- Our Town
Busy week ahead for earnings, economic data
By Malcolm Morrison, The Canadian Press
TORONTO - Traders will have plenty to occupy themselves this week as major players in the Canadian gold mining and energy sectors — the two biggest advancers on the Toronto stock market so far this year — are set to report second-quarter results.
The energy sector is ahead about 19 per cent year to date. The gold sector is up 24 per cent, but that's after being cut in half last year.
Bob Gorman, chief portfolio strategist at TD Waterhouse, says while expectations are high for the energy sector, solid earnings will not necessarily translate into share price advances as "those increased earnings are pretty much baked in the share prices."
"So unless they really blow the doors off I don‘t think you would see a lot of market movement," he said.
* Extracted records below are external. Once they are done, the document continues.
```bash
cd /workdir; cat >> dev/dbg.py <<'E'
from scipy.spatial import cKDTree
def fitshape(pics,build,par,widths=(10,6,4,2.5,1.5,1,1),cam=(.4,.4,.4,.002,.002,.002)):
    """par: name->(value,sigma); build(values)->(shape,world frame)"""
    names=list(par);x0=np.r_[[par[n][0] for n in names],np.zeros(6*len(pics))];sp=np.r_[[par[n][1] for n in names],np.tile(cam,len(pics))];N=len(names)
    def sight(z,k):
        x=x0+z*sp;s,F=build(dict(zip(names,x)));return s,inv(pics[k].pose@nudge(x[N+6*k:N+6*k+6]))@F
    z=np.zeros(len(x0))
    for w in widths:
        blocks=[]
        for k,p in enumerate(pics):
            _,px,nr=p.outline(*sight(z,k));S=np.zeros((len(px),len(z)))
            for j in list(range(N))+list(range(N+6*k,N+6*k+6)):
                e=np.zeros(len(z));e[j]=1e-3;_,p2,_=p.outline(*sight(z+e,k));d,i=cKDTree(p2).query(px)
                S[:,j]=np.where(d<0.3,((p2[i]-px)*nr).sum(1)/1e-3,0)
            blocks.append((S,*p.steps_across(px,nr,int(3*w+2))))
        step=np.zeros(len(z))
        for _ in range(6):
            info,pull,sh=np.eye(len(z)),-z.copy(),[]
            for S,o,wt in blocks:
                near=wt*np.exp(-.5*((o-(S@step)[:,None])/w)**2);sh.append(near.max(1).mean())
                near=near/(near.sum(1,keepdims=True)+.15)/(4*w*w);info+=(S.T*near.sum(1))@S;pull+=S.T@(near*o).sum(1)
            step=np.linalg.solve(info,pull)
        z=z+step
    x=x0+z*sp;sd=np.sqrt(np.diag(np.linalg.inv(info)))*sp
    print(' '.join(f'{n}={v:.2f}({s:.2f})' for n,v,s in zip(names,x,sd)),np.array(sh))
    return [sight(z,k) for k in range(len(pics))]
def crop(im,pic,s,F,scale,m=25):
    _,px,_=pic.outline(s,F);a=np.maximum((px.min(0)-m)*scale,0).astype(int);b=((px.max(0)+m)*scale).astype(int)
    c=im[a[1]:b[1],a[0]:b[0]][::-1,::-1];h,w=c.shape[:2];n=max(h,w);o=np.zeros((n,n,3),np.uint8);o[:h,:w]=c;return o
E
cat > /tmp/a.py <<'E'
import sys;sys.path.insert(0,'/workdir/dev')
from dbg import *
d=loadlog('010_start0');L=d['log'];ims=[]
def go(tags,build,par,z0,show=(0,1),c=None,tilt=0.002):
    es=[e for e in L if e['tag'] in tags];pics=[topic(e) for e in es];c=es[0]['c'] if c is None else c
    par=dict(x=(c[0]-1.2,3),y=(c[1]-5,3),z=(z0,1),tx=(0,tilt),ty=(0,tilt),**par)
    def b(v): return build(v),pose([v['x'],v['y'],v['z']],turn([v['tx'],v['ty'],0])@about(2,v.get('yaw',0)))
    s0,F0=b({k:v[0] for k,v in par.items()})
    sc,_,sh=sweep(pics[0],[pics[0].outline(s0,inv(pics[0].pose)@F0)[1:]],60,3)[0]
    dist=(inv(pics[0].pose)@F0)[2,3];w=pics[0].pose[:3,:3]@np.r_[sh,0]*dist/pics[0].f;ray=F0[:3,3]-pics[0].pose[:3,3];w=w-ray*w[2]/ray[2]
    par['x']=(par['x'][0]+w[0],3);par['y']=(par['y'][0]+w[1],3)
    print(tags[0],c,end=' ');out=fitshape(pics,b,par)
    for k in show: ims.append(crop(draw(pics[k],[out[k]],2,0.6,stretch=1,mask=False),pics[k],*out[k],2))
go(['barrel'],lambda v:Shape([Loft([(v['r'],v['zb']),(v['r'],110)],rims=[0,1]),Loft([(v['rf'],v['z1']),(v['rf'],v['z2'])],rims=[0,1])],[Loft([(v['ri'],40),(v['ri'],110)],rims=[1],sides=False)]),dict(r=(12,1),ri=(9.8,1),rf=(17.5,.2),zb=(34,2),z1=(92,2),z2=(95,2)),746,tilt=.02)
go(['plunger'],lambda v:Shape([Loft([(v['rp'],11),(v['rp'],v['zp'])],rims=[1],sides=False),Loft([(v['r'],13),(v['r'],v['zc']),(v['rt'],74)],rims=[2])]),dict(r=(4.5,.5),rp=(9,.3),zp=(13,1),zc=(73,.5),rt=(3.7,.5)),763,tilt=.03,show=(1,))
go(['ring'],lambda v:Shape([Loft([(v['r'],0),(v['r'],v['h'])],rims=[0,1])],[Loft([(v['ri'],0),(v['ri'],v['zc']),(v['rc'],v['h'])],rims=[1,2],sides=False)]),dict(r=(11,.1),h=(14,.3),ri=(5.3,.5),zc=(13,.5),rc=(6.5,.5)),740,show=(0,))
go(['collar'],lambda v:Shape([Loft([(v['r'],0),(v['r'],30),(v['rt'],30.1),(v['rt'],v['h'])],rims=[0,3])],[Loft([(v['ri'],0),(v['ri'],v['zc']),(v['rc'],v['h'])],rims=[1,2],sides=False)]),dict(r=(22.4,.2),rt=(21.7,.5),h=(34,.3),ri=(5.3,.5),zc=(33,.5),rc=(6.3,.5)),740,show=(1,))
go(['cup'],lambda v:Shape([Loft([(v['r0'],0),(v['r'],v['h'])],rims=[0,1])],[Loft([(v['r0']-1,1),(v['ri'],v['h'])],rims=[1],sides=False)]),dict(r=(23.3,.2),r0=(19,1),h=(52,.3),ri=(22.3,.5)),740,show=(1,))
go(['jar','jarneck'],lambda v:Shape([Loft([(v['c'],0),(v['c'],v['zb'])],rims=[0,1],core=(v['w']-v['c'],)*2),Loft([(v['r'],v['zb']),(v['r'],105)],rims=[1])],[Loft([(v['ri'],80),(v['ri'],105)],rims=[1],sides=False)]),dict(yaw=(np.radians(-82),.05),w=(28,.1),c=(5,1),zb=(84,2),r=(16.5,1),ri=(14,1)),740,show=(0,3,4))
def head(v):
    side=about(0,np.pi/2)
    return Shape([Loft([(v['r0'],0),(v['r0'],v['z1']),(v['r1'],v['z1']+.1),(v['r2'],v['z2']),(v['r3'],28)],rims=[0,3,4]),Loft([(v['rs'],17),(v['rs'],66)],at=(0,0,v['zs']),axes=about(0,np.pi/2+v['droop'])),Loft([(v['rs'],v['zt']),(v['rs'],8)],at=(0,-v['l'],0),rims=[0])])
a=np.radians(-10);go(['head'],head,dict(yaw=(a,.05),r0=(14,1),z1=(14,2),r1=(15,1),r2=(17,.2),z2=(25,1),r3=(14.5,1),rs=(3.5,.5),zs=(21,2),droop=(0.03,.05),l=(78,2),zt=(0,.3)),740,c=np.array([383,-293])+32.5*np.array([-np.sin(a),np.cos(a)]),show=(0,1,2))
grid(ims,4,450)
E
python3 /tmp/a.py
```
"And the backdrop here is that the price of oil has gradually been coming off a touch here, not dramatically by any stretch but has been coming off a bit and that may temper some expectations."
The Toronto stock market finished last week up 188.47 points or 1.24 per cent on positive Chinese manufacturing data and a series of positive earnings reports. The Dow industrials shed 140 points or 0.8 per cent.
Energy companies posting results this week include Talisman Energy (TSX:TLM) — which enjoyed a nice pop last week on speculation that it could be a takeover target by Spanish energy giant Repsol — Cenovus Energy (TSX:CVE), Imperial Oil (TSX:IMO), Canadian Oilsands (TSX:COS) and Suncor Energy (TSX:SU).
Major gold miners this week include Kinross (TSX:K), Agnico-Eagle (TSX:AEM), Yamana Gold (TSX:YRI) and Barrick Gold (TSX:ABX).
Gorman said he isn't expecting much from the gold miners, given that gold prices have backed off amid a generally lower inflation environment while geopolitical concerns centred on Ukraine and the Middle East haven't lit a fire underneath bullion prices.
However, there could be a positive in one key area.
"You may see some better news on the cost side," said Gorman.
"There is a tendency in that industry for the cost to follow the price so the price went up, the cost followed. I think a lot of the analysts are going to be seeing how effective they have been, or not been, in reducing costs."
Meanwhile, it is a key week for U.S. economic data as investors look for the latest readings on growth, interest rates and employment.
Figures for second-quarter economic growth are out Wednesday and economists are looking for a rebound after fierce winter weather was largely responsible for a 2.9 per cent contraction in the January-March period.
The expectation is for a gross domestic product gain of about three per cent, but BMO Capital Markets chief economist Doug Porter said that forecast has room for error.
"Given how much the first quarter surprised, I wouldn't rule anything out," he said.
"If we're going to be surprised, it will be on the high side, not the low side — but one never knows."
The U.S. Federal Reserve releases its scheduled interest rate decision Wednesday. Rates have been near zero since the financial collapse of 2008 and it is generally expected that the Fed will finally move to raise rates sometime in mid-2015.
"We're shifting from July to June and I have that sense that the majority of the markets are starting to think that the Fed might go a little bit earlier than they thought," said Porter.
"But I suspect that most are still focusing on somewhere around mid-2015 unless something really untoward happens to the economy or on the flip side, unless inflation suddenly has burst in the months ahead."
And finally, the U.S. government releases its employment report for July on Friday. Economists expect that job creation will come in around 230,000, down from June's surprisingly large gain of 288,000.